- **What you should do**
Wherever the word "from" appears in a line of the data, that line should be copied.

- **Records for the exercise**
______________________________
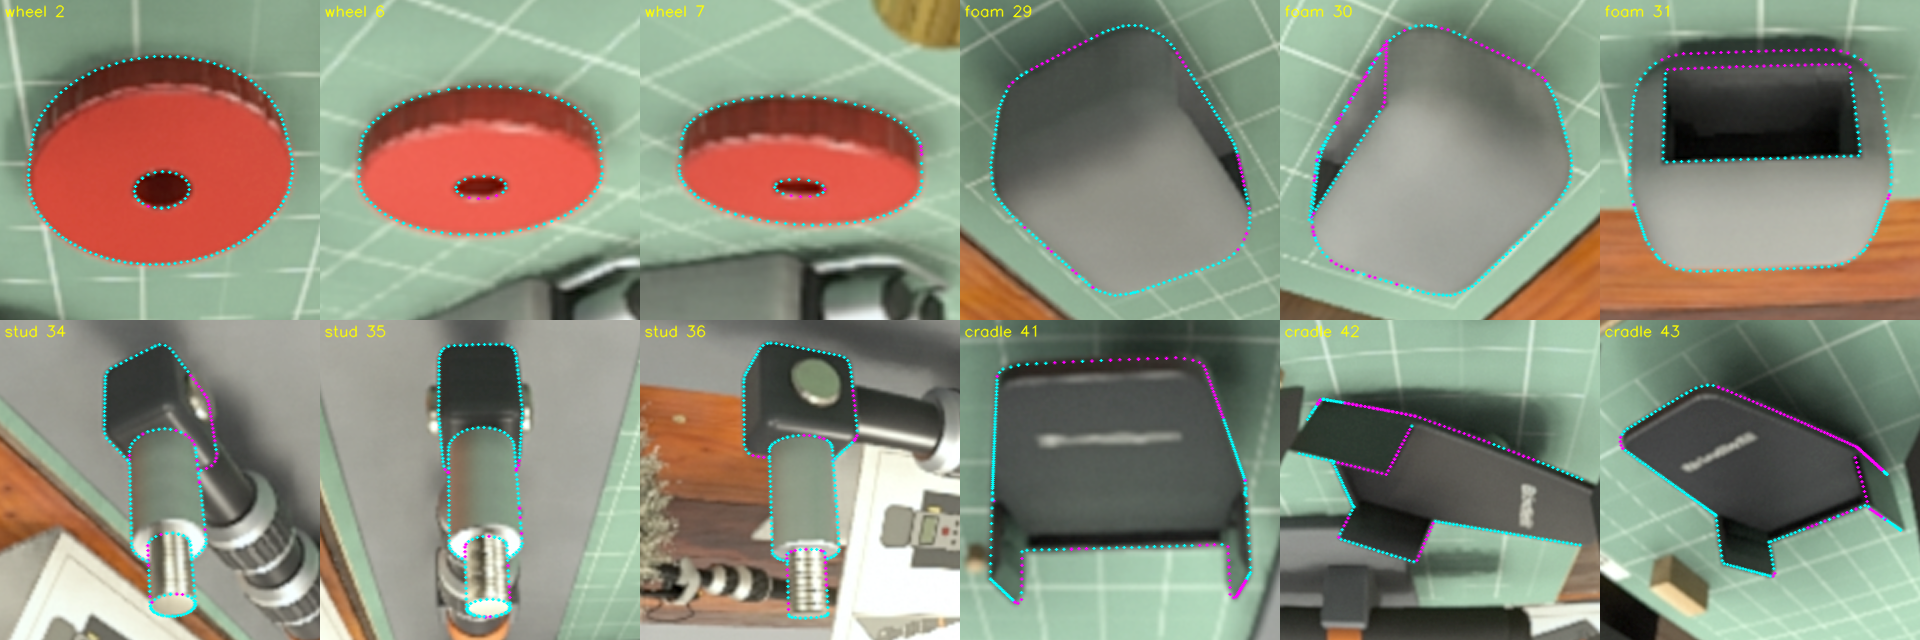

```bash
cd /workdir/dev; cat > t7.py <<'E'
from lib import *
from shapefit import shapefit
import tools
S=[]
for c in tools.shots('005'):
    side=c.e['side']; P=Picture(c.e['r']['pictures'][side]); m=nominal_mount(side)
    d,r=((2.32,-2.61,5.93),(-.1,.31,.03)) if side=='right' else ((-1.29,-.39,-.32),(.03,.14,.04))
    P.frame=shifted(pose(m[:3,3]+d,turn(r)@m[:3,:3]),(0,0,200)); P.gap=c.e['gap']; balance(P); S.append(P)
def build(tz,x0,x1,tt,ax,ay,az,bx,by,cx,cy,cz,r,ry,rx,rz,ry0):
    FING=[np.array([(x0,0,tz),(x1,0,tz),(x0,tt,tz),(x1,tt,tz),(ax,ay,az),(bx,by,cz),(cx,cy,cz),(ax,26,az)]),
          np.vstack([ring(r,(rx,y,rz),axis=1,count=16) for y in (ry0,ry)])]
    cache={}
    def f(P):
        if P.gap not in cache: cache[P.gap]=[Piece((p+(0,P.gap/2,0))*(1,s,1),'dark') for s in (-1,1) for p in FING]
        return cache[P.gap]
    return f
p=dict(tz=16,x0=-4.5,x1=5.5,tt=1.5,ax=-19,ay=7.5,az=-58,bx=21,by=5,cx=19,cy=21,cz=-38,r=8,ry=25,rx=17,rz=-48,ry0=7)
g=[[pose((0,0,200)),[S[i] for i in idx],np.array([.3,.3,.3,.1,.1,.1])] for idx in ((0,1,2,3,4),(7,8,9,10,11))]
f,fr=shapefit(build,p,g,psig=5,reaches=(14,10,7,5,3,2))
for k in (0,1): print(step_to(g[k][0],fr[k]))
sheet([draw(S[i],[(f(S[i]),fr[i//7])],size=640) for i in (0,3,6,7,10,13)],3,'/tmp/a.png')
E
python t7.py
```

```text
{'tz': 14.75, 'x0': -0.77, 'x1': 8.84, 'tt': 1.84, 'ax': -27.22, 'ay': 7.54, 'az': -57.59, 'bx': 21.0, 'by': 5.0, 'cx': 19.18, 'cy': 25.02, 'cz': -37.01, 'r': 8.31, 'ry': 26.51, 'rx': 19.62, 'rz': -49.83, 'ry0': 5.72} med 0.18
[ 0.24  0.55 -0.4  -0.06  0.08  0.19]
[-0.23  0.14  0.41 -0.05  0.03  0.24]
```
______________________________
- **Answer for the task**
from lib import *
from shapefit import shapefit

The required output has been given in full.